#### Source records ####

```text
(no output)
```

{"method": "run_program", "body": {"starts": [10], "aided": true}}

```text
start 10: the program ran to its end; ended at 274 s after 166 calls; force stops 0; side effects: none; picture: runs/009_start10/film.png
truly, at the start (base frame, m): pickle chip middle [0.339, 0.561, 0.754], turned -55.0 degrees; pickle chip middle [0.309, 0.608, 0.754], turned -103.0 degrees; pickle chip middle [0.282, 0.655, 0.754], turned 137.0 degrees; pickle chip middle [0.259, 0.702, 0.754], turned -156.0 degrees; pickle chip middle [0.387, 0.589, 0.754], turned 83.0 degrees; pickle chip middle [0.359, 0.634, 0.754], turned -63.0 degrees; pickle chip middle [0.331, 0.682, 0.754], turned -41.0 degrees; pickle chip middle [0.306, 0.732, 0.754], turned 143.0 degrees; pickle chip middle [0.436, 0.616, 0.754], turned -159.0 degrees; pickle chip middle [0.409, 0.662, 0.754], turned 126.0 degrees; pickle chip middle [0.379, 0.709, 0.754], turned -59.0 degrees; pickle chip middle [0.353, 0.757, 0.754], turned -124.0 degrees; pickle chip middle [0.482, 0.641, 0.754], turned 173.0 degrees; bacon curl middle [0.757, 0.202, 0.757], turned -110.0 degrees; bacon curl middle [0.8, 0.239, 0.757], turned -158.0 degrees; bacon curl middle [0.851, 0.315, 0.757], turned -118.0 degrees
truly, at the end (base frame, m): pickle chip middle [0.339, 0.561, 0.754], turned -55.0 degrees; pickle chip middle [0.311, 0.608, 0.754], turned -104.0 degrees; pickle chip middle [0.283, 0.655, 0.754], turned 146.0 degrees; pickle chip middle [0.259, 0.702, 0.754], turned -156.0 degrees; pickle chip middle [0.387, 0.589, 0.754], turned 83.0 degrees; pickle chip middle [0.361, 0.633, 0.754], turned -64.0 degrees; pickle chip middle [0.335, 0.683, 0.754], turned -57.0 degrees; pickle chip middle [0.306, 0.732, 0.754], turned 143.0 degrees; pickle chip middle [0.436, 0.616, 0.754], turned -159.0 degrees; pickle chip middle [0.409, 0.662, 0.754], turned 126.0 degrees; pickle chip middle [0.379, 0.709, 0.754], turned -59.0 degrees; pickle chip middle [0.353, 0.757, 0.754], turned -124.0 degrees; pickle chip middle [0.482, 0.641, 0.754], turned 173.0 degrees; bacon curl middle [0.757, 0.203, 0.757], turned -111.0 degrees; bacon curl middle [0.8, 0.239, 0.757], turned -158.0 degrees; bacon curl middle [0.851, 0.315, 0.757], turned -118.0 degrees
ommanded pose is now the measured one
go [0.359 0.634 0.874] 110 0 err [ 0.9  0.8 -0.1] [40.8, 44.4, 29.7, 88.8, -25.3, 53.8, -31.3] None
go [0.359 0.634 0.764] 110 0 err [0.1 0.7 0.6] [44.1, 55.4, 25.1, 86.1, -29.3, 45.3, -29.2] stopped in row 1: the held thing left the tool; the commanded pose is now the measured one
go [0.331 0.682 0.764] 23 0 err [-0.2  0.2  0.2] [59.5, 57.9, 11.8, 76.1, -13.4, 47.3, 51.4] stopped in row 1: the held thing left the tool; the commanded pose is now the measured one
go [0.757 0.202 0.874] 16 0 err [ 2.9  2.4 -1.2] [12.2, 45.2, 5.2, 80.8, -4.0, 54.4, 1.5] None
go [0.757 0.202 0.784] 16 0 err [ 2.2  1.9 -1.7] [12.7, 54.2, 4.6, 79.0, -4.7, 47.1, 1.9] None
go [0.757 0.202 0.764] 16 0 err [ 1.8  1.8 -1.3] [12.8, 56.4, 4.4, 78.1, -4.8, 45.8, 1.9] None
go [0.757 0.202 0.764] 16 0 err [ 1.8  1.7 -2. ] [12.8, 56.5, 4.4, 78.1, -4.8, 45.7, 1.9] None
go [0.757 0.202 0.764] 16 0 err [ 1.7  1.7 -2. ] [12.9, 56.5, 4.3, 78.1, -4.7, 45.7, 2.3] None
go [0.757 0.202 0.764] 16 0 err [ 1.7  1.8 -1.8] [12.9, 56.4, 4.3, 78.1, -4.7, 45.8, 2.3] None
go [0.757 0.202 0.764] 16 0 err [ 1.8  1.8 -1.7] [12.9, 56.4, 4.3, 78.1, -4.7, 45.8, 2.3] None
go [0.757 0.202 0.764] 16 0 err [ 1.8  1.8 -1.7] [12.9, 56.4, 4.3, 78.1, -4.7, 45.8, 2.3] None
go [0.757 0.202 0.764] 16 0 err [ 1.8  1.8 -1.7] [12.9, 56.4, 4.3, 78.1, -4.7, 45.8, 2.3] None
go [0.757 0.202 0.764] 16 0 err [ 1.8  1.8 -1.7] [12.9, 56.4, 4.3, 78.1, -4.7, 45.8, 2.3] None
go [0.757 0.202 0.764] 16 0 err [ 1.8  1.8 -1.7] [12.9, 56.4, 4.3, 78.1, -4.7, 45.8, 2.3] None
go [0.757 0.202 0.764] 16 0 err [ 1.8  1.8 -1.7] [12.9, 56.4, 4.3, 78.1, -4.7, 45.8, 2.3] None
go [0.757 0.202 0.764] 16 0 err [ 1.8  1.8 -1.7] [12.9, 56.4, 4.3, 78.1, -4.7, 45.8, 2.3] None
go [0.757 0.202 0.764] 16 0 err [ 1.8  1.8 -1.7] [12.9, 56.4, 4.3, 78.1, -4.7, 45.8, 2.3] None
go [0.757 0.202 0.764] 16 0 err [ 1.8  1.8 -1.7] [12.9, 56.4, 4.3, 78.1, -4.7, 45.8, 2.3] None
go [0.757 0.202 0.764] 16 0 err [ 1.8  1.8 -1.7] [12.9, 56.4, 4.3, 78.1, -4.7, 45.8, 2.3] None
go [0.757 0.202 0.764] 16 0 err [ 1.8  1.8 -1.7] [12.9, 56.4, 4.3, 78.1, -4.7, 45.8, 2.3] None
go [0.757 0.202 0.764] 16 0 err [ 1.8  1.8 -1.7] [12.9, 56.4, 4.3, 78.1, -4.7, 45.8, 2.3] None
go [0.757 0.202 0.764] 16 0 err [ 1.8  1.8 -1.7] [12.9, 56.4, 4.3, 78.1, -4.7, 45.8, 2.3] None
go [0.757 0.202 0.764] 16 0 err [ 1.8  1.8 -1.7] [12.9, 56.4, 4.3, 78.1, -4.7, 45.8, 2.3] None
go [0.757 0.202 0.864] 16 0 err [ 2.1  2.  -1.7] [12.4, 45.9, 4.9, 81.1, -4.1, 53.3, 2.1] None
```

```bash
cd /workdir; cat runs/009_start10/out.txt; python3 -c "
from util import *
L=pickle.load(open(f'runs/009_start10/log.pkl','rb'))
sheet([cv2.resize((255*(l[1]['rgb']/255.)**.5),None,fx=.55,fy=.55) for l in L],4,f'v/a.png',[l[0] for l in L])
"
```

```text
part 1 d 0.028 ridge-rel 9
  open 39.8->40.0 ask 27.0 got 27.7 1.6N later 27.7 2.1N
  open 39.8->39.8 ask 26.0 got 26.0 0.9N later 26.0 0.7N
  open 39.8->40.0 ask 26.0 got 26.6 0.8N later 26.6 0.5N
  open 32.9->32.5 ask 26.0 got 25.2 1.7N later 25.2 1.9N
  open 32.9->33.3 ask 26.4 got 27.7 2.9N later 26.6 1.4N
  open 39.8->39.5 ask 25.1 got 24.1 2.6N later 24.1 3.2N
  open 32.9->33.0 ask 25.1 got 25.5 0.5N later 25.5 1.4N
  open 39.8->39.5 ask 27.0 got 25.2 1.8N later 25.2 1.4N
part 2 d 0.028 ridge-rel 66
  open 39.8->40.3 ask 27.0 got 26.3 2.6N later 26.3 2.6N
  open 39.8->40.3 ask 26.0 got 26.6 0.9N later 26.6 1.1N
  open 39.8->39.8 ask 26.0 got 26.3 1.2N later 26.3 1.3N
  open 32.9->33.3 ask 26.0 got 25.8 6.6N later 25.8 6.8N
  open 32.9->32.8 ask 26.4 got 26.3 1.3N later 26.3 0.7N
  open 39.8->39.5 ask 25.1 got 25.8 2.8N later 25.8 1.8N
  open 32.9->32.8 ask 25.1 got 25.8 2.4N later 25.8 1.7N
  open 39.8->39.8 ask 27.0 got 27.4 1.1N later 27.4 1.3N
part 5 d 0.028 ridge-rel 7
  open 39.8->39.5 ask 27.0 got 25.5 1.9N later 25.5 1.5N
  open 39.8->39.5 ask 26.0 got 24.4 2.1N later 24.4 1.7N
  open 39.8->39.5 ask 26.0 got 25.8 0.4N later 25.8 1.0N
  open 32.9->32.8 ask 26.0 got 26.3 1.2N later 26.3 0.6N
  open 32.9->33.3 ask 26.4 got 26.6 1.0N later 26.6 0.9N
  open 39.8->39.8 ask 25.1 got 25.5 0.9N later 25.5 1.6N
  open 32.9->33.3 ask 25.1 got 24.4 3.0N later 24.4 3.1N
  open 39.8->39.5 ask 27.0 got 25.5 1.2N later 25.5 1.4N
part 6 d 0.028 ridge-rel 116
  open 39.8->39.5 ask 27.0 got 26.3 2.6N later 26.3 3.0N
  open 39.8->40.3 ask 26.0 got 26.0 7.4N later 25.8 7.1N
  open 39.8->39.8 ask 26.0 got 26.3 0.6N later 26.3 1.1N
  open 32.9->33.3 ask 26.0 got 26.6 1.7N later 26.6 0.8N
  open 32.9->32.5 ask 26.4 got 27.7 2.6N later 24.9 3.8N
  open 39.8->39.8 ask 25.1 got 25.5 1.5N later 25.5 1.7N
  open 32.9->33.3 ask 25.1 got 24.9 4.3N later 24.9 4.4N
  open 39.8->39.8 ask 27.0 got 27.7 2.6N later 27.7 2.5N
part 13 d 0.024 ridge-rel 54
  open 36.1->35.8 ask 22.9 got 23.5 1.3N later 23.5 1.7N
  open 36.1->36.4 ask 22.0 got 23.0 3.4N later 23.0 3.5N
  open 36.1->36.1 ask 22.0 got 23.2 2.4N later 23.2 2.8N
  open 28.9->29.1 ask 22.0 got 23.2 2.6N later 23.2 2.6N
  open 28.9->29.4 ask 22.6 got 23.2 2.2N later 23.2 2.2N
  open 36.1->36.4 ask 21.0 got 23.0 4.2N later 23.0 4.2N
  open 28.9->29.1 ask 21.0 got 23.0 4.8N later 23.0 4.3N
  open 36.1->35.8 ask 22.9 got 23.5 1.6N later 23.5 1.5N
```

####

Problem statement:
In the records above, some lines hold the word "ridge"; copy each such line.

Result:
part 1 d 0.028 ridge-rel 9
part 2 d 0.028 ridge-rel 66
part 5 d 0.028 ridge-rel 7
part 6 d 0.028 ridge-rel 116
part 13 d 0.024 ridge-rel 54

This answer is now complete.